The Best Old Movies on a Big Screen This Week: NYC Repertory Cinema Picks, June 22-28
The Black Dahlia (2006)
Directed by Brian De Palma
“I don’t get modern art.” “I doubt modern art gets you, either.” Working around Josh Harnett’s lead turn the way a May Day celebration works around the pole, De Palma’s adaptation of James Ellroy’s deep-end dive into the mother of all true-crime speculations is slick and twisty rather than turgid and tormented, both obsessive and digressive.

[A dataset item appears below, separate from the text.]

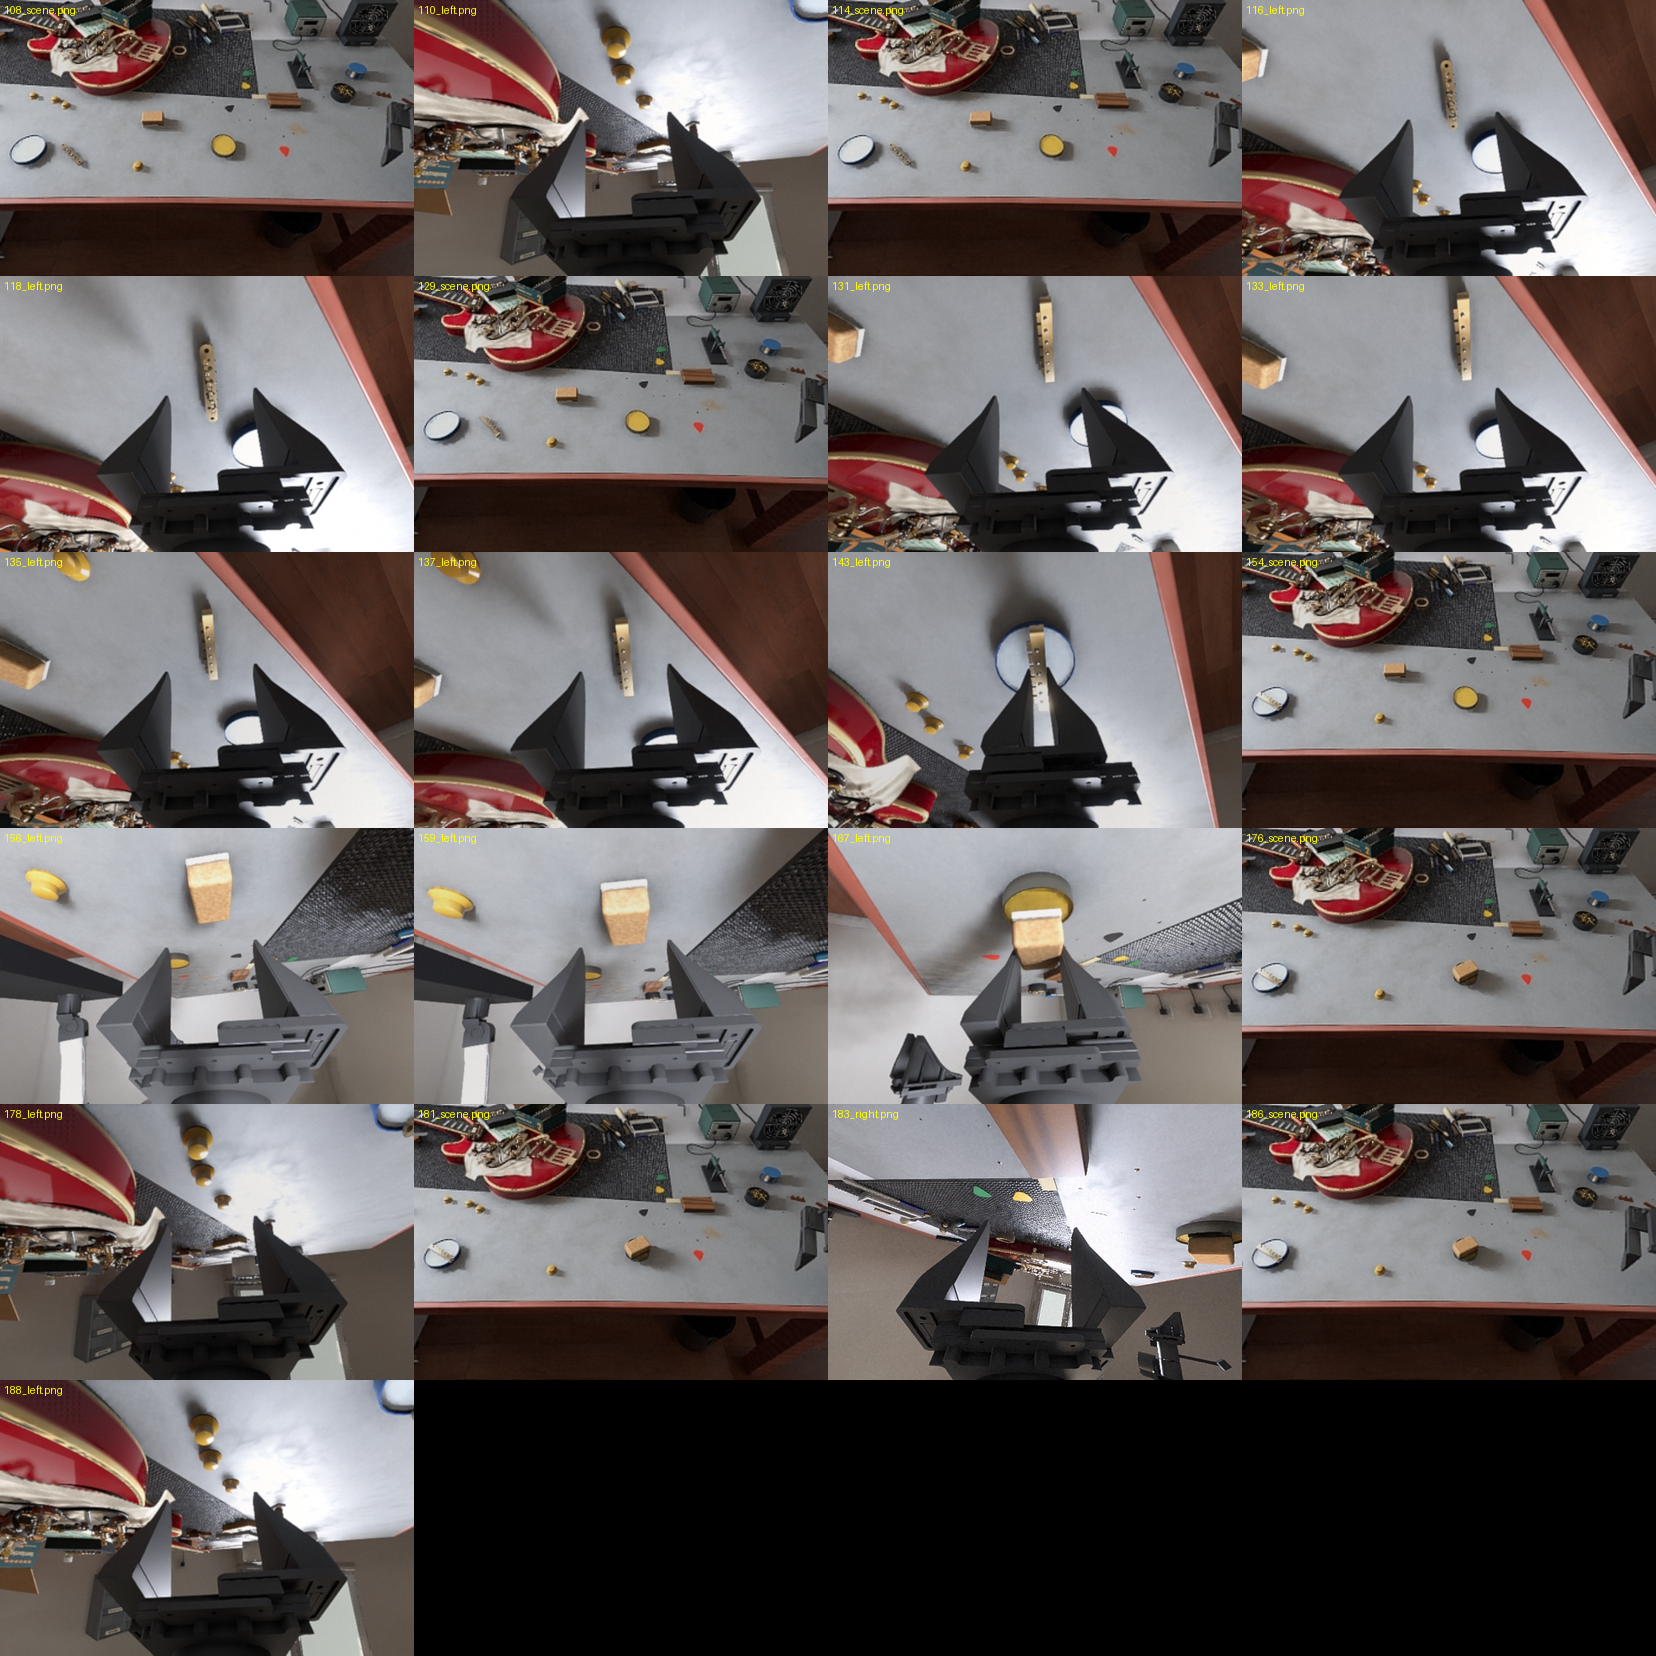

In a very backlot recreation of 40s Los Angeles, all mirrored surfaces and venetian blind-filtered sepia sunlight (the cinematograper is Vilmos Zsigmond), Hartnett’s Bucky Bleichert investigates the gruesome murder of an aspiring starlet (Mia Kershner, shakily lucid in screen-test flashbacks), becoming deeper enmeshed in the worlds of white-clad good woman Scarlett Johansson, black-clad rich bitch Hilary Swank (purring, hilariously camp femme who never takes off her pearls), and fisheye-lensed caricatures of California’s new old money, brutal police, and sexual subcultures. The audience is fed a steady diet of shock-cuts, cranes and slo-mo, as the murder plot draws Bucky deeper into the mythology of Hollywood Babylon. De Palma’s great theme is spectatorship; in The Black Dahlia, even more than Body Double, he toys with the idea that there’s something evil about the people who mount spectacles to delight and deceive. He means it, the way that he means anything. Mark Asch (June 24, 7pm at the Metrograph’s De Palma retrospective)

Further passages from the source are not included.